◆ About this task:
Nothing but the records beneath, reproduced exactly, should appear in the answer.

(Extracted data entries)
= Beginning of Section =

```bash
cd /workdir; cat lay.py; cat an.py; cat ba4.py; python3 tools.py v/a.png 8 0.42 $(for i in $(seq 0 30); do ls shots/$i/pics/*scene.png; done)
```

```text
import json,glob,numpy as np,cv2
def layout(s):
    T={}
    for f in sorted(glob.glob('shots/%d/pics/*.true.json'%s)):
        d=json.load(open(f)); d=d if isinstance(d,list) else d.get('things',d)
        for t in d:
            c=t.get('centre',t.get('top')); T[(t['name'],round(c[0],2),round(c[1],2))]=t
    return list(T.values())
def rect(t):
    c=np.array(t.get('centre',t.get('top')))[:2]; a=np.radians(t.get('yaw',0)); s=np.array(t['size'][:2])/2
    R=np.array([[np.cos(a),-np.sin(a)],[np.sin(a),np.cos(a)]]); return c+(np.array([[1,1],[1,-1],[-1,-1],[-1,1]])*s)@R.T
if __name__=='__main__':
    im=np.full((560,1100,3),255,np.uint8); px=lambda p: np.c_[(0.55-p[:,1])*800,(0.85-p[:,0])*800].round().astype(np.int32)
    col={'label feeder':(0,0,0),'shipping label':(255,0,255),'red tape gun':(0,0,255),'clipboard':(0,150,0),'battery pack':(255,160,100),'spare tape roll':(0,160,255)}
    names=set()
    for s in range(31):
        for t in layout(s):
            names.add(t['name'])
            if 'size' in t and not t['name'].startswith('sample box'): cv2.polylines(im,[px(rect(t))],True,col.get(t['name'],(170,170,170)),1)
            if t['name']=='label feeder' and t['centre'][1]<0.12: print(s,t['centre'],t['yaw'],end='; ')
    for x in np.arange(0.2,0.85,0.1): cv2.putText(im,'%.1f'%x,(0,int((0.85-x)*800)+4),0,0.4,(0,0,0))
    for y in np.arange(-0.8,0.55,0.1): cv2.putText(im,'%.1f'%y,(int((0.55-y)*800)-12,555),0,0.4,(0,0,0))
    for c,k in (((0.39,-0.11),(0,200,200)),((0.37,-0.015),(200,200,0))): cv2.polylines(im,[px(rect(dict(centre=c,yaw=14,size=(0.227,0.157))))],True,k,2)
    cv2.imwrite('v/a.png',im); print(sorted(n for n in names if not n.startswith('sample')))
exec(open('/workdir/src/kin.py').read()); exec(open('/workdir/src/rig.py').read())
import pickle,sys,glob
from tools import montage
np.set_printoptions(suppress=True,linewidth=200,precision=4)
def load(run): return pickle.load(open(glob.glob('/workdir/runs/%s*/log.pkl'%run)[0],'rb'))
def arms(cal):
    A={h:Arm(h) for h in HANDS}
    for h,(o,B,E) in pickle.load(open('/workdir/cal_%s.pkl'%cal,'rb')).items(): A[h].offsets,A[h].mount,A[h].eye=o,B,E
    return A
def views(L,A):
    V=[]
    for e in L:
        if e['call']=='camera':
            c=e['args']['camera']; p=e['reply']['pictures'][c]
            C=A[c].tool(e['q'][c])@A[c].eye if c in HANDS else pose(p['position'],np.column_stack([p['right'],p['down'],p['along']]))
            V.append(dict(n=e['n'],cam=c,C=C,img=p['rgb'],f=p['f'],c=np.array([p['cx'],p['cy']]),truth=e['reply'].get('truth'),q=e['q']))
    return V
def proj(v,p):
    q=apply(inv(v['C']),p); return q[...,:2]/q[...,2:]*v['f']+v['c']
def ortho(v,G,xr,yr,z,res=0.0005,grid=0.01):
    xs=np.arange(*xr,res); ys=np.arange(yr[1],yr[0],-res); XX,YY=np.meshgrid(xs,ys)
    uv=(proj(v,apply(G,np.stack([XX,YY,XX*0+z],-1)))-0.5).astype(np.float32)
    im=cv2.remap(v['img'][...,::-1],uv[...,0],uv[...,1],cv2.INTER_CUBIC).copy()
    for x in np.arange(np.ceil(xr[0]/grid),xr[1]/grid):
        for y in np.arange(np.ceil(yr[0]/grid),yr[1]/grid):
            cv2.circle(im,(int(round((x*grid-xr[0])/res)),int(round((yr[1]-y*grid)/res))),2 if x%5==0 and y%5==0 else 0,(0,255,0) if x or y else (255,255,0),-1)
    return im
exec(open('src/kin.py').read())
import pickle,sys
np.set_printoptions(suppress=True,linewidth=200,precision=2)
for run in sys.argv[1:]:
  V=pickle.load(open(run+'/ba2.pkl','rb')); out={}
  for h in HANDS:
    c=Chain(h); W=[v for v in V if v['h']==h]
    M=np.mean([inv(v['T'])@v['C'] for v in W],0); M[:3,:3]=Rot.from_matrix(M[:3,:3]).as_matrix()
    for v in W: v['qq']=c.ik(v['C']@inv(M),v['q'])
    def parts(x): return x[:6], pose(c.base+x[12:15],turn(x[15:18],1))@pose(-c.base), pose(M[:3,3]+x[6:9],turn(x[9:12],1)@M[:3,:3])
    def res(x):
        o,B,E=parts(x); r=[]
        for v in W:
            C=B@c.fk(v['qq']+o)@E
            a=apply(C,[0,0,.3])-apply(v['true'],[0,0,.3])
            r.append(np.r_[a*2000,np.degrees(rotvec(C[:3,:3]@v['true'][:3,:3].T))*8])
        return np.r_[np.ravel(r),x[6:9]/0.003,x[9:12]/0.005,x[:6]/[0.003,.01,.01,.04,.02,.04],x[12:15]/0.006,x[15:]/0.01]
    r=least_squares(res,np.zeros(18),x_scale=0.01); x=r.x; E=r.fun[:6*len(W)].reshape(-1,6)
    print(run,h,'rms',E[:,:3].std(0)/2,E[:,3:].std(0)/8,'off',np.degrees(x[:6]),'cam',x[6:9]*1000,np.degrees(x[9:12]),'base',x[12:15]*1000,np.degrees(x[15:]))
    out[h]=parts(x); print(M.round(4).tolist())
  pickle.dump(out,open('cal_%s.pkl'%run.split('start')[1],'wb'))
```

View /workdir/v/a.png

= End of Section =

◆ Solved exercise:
```bash
cd /workdir; cat lay.py; cat an.py; cat ba4.py; python3 tools.py v/a.png 8 0.42 $(for i in $(seq 0 30); do ls shots/$i/pics/*scene.png; done)
```

```text
import json,glob,numpy as np,cv2
def layout(s):
    T={}
    for f in sorted(glob.glob('shots/%d/pics/*.true.json'%s)):
        d=json.load(open(f)); d=d if isinstance(d,list) else d.get('things',d)
        for t in d:
            c=t.get('centre',t.get('top')); T[(t['name'],round(c[0],2),round(c[1],2))]=t
    return list(T.values())
def rect(t):
    c=np.array(t.get('centre',t.get('top')))[:2]; a=np.radians(t.get('yaw',0)); s=np.array(t['size'][:2])/2
    R=np.array([[np.cos(a),-np.sin(a)],[np.sin(a),np.cos(a)]]); return c+(np.array([[1,1],[1,-1],[-1,-1],[-1,1]])*s)@R.T
if __name__=='__main__':
    im=np.full((560,1100,3),255,np.uint8); px=lambda p: np.c_[(0.55-p[:,1])*800,(0.85-p[:,0])*800].round().astype(np.int32)
    col={'label feeder':(0,0,0),'shipping label':(255,0,255),'red tape gun':(0,0,255),'clipboard':(0,150,0),'battery pack':(255,160,100),'spare tape roll':(0,160,255)}
    names=set()
    for s in range(31):
        for t in layout(s):
            names.add(t['name'])
            if 'size' in t and not t['name'].startswith('sample box'): cv2.polylines(im,[px(rect(t))],True,col.get(t['name'],(170,170,170)),1)
            if t['name']=='label feeder' and t['centre'][1]<0.12: print(s,t['centre'],t['yaw'],end='; ')
    for x in np.arange(0.2,0.85,0.1): cv2.putText(im,'%.1f'%x,(0,int((0.85-x)*800)+4),0,0.4,(0,0,0))
    for y in np.arange(-0.8,0.55,0.1): cv2.putText(im,'%.1f'%y,(int((0.55-y)*800)-12,555),0,0.4,(0,0,0))
    for c,k in (((0.39,-0.11),(0,200,200)),((0.37,-0.015),(200,200,0))): cv2.polylines(im,[px(rect(dict(centre=c,yaw=14,size=(0.227,0.157))))],True,k,2)
    cv2.imwrite('v/a.png',im); print(sorted(n for n in names if not n.startswith('sample')))
exec(open('/workdir/src/kin.py').read()); exec(open('/workdir/src/rig.py').read())
import pickle,sys,glob
from tools import montage
np.set_printoptions(suppress=True,linewidth=200,precision=4)
def load(run): return pickle.load(open(glob.glob('/workdir/runs/%s*/log.pkl'%run)[0],'rb'))
def arms(cal):
    A={h:Arm(h) for h in HANDS}
    for h,(o,B,E) in pickle.load(open('/workdir/cal_%s.pkl'%cal,'rb')).items(): A[h].offsets,A[h].mount,A[h].eye=o,B,E
    return A
def views(L,A):
    V=[]
    for e in L:
        if e['call']=='camera':
            c=e['args']['camera']; p=e['reply']['pictures'][c]
            C=A[c].tool(e['q'][c])@A[c].eye if c in HANDS else pose(p['position'],np.column_stack([p['right'],p['down'],p['along']]))
            V.append(dict(n=e['n'],cam=c,C=C,img=p['rgb'],f=p['f'],c=np.array([p['cx'],p['cy']]),truth=e['reply'].get('truth'),q=e['q']))
    return V
def proj(v,p):
    q=apply(inv(v['C']),p); return q[...,:2]/q[...,2:]*v['f']+v['c']
def ortho(v,G,xr,yr,z,res=0.0005,grid=0.01):
    xs=np.arange(*xr,res); ys=np.arange(yr[1],yr[0],-res); XX,YY=np.meshgrid(xs,ys)
    uv=(proj(v,apply(G,np.stack([XX,YY,XX*0+z],-1)))-0.5).astype(np.float32)
    im=cv2.remap(v['img'][...,::-1],uv[...,0],uv[...,1],cv2.INTER_CUBIC).copy()
    for x in np.arange(np.ceil(xr[0]/grid),xr[1]/grid):
        for y in np.arange(np.ceil(yr[0]/grid),yr[1]/grid):
            cv2.circle(im,(int(round((x*grid-xr[0])/res)),int(round((yr[1]-y*grid)/res))),2 if x%5==0 and y%5==0 else 0,(0,255,0) if x or y else (255,255,0),-1)
    return im
exec(open('src/kin.py').read())
import pickle,sys
np.set_printoptions(suppress=True,linewidth=200,precision=2)
for run in sys.argv[1:]:
  V=pickle.load(open(run+'/ba2.pkl','rb')); out={}
  for h in HANDS:
    c=Chain(h); W=[v for v in V if v['h']==h]
    M=np.mean([inv(v['T'])@v['C'] for v in W],0); M[:3,:3]=Rot.from_matrix(M[:3,:3]).as_matrix()
    for v in W: v['qq']=c.ik(v['C']@inv(M),v['q'])
    def parts(x): return x[:6], pose(c.base+x[12:15],turn(x[15:18],1))@pose(-c.base), pose(M[:3,3]+x[6:9],turn(x[9:12],1)@M[:3,:3])
    def res(x):
        o,B,E=parts(x); r=[]
        for v in W:
            C=B@c.fk(v['qq']+o)@E
            a=apply(C,[0,0,.3])-apply(v['true'],[0,0,.3])
            r.append(np.r_[a*2000,np.degrees(rotvec(C[:3,:3]@v['true'][:3,:3].T))*8])
        return np.r_[np.ravel(r),x[6:9]/0.003,x[9:12]/0.005,x[:6]/[0.003,.01,.01,.04,.02,.04],x[12:15]/0.006,x[15:]/0.01]
    r=least_squares(res,np.zeros(18),x_scale=0.01); x=r.x; E=r.fun[:6*len(W)].reshape(-1,6)
    print(run,h,'rms',E[:,:3].std(0)/2,E[:,3:].std(0)/8,'off',np.degrees(x[:6]),'cam',x[6:9]*1000,np.degrees(x[9:12]),'base',x[12:15]*1000,np.degrees(x[15:]))
    out[h]=parts(x); print(M.round(4).tolist())
  pickle.dump(out,open('cal_%s.pkl'%run.split('start')[1],'wb'))
```

View /workdir/v/a.png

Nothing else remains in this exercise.